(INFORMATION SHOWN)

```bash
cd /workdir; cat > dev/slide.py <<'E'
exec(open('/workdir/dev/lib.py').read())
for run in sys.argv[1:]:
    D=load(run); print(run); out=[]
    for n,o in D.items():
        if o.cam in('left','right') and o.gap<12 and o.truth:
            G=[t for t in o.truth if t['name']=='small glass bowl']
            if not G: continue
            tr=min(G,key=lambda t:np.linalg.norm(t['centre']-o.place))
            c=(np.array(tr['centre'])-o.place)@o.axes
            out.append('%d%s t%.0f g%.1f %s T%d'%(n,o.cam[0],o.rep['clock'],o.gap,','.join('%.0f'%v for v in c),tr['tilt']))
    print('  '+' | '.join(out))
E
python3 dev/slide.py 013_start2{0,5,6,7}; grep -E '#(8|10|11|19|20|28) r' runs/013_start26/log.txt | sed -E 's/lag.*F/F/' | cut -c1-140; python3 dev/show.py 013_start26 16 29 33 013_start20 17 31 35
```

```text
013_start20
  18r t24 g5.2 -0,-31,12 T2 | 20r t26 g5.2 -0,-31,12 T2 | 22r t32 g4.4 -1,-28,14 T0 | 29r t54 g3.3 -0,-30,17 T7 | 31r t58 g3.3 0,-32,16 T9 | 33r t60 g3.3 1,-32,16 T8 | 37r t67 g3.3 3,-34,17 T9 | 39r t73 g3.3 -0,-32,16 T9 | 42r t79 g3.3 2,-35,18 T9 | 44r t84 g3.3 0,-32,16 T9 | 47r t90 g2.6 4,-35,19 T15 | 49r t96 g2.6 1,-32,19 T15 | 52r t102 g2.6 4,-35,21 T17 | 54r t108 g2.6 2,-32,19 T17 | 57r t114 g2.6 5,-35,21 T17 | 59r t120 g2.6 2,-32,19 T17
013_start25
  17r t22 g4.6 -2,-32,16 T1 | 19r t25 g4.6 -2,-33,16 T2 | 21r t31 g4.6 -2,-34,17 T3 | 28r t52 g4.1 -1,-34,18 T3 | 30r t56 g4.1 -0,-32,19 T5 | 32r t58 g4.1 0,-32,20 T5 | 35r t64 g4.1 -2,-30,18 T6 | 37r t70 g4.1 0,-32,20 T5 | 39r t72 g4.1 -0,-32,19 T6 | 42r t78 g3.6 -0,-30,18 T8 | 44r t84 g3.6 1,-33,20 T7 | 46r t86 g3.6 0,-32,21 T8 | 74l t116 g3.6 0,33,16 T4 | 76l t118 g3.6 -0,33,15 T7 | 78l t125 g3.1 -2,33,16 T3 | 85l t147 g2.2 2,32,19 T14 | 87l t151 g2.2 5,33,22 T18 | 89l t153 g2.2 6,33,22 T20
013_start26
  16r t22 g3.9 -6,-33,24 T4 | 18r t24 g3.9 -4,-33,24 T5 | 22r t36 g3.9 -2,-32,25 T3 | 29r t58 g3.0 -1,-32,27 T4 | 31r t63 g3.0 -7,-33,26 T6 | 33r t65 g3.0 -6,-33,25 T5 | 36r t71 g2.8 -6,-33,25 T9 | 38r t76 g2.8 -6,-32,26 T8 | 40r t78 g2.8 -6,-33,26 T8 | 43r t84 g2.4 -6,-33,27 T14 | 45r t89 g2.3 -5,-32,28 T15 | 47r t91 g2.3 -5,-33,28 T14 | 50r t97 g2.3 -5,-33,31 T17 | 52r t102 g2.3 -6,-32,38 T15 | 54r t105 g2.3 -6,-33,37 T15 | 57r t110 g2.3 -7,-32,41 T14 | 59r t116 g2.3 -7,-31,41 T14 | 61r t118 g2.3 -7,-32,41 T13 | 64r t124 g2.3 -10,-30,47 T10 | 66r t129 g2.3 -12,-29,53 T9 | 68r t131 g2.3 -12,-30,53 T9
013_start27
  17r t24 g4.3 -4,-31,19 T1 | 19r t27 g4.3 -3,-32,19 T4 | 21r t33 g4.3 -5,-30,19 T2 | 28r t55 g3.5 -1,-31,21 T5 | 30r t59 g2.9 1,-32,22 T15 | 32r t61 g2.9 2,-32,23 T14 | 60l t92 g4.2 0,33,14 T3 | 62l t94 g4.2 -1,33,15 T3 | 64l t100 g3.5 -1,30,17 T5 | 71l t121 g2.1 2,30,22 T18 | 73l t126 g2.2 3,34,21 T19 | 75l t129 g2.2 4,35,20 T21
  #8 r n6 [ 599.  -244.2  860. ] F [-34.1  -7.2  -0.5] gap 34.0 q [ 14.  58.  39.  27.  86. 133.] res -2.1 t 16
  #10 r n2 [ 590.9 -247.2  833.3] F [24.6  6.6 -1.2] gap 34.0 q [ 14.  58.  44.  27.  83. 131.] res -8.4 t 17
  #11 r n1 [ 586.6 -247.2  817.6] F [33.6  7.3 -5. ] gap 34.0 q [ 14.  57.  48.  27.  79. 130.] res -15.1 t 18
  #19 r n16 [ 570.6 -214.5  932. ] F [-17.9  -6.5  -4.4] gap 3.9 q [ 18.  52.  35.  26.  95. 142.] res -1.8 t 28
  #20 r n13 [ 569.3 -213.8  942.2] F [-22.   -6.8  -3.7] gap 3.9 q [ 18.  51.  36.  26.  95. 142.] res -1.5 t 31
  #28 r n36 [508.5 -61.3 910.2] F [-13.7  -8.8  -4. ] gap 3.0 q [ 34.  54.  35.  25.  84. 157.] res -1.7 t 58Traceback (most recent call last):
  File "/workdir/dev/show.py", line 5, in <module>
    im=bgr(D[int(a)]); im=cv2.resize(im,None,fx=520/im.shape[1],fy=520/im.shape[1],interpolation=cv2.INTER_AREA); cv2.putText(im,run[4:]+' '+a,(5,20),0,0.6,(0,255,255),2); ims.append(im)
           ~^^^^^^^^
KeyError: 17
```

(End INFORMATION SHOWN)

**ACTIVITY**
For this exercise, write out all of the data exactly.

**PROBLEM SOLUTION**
```bash
cd /workdir; cat > dev/slide.py <<'E'
exec(open('/workdir/dev/lib.py').read())
for run in sys.argv[1:]:
    D=load(run); print(run); out=[]
    for n,o in D.items():
        if o.cam in('left','right') and o.gap<12 and o.truth:
            G=[t for t in o.truth if t['name']=='small glass bowl']
            if not G: continue
            tr=min(G,key=lambda t:np.linalg.norm(t['centre']-o.place))
            c=(np.array(tr['centre'])-o.place)@o.axes
            out.append('%d%s t%.0f g%.1f %s T%d'%(n,o.cam[0],o.rep['clock'],o.gap,','.join('%.0f'%v for v in c),tr['tilt']))
    print('  '+' | '.join(out))
E
python3 dev/slide.py 013_start2{0,5,6,7}; grep -E '#(8|10|11|19|20|28) r' runs/013_start26/log.txt | sed -E 's/lag.*F/F/' | cut -c1-140; python3 dev/show.py 013_start26 16 29 33 013_start20 17 31 35
```

```text
013_start20
  18r t24 g5.2 -0,-31,12 T2 | 20r t26 g5.2 -0,-31,12 T2 | 22r t32 g4.4 -1,-28,14 T0 | 29r t54 g3.3 -0,-30,17 T7 | 31r t58 g3.3 0,-32,16 T9 | 33r t60 g3.3 1,-32,16 T8 | 37r t67 g3.3 3,-34,17 T9 | 39r t73 g3.3 -0,-32,16 T9 | 42r t79 g3.3 2,-35,18 T9 | 44r t84 g3.3 0,-32,16 T9 | 47r t90 g2.6 4,-35,19 T15 | 49r t96 g2.6 1,-32,19 T15 | 52r t102 g2.6 4,-35,21 T17 | 54r t108 g2.6 2,-32,19 T17 | 57r t114 g2.6 5,-35,21 T17 | 59r t120 g2.6 2,-32,19 T17
013_start25
  17r t22 g4.6 -2,-32,16 T1 | 19r t25 g4.6 -2,-33,16 T2 | 21r t31 g4.6 -2,-34,17 T3 | 28r t52 g4.1 -1,-34,18 T3 | 30r t56 g4.1 -0,-32,19 T5 | 32r t58 g4.1 0,-32,20 T5 | 35r t64 g4.1 -2,-30,18 T6 | 37r t70 g4.1 0,-32,20 T5 | 39r t72 g4.1 -0,-32,19 T6 | 42r t78 g3.6 -0,-30,18 T8 | 44r t84 g3.6 1,-33,20 T7 | 46r t86 g3.6 0,-32,21 T8 | 74l t116 g3.6 0,33,16 T4 | 76l t118 g3.6 -0,33,15 T7 | 78l t125 g3.1 -2,33,16 T3 | 85l t147 g2.2 2,32,19 T14 | 87l t151 g2.2 5,33,22 T18 | 89l t153 g2.2 6,33,22 T20
013_start26
  16r t22 g3.9 -6,-33,24 T4 | 18r t24 g3.9 -4,-33,24 T5 | 22r t36 g3.9 -2,-32,25 T3 | 29r t58 g3.0 -1,-32,27 T4 | 31r t63 g3.0 -7,-33,26 T6 | 33r t65 g3.0 -6,-33,25 T5 | 36r t71 g2.8 -6,-33,25 T9 | 38r t76 g2.8 -6,-32,26 T8 | 40r t78 g2.8 -6,-33,26 T8 | 43r t84 g2.4 -6,-33,27 T14 | 45r t89 g2.3 -5,-32,28 T15 | 47r t91 g2.3 -5,-33,28 T14 | 50r t97 g2.3 -5,-33,31 T17 | 52r t102 g2.3 -6,-32,38 T15 | 54r t105 g2.3 -6,-33,37 T15 | 57r t110 g2.3 -7,-32,41 T14 | 59r t116 g2.3 -7,-31,41 T14 | 61r t118 g2.3 -7,-32,41 T13 | 64r t124 g2.3 -10,-30,47 T10 | 66r t129 g2.3 -12,-29,53 T9 | 68r t131 g2.3 -12,-30,53 T9
013_start27
  17r t24 g4.3 -4,-31,19 T1 | 19r t27 g4.3 -3,-32,19 T4 | 21r t33 g4.3 -5,-30,19 T2 | 28r t55 g3.5 -1,-31,21 T5 | 30r t59 g2.9 1,-32,22 T15 | 32r t61 g2.9 2,-32,23 T14 | 60l t92 g4.2 0,33,14 T3 | 62l t94 g4.2 -1,33,15 T3 | 64l t100 g3.5 -1,30,17 T5 | 71l t121 g2.1 2,30,22 T18 | 73l t126 g2.2 3,34,21 T19 | 75l t129 g2.2 4,35,20 T21
  #8 r n6 [ 599.  -244.2  860. ] F [-34.1  -7.2  -0.5] gap 34.0 q [ 14.  58.  39.  27.  86. 133.] res -2.1 t 16
  #10 r n2 [ 590.9 -247.2  833.3] F [24.6  6.6 -1.2] gap 34.0 q [ 14.  58.  44.  27.  83. 131.] res -8.4 t 17
  #11 r n1 [ 586.6 -247.2  817.6] F [33.6  7.3 -5. ] gap 34.0 q [ 14.  57.  48.  27.  79. 130.] res -15.1 t 18
  #19 r n16 [ 570.6 -214.5  932. ] F [-17.9  -6.5  -4.4] gap 3.9 q [ 18.  52.  35.  26.  95. 142.] res -1.8 t 28
  #20 r n13 [ 569.3 -213.8  942.2] F [-22.   -6.8  -3.7] gap 3.9 q [ 18.  51.  36.  26.  95. 142.] res -1.5 t 31
  #28 r n36 [508.5 -61.3 910.2] F [-13.7  -8.8  -4. ] gap 3.0 q [ 34.  54.  35.  25.  84. 157.] res -1.7 t 58Traceback (most recent call last):
  File "/workdir/dev/show.py", line 5, in <module>
    im=bgr(D[int(a)]); im=cv2.resize(im,None,fx=520/im.shape[1],fy=520/im.shape[1],interpolation=cv2.INTER_AREA); cv2.putText(im,run[4:]+' '+a,(5,20),0,0.6,(0,255,255),2); ims.append(im)
           ~^^^^^^^^
KeyError: 17
```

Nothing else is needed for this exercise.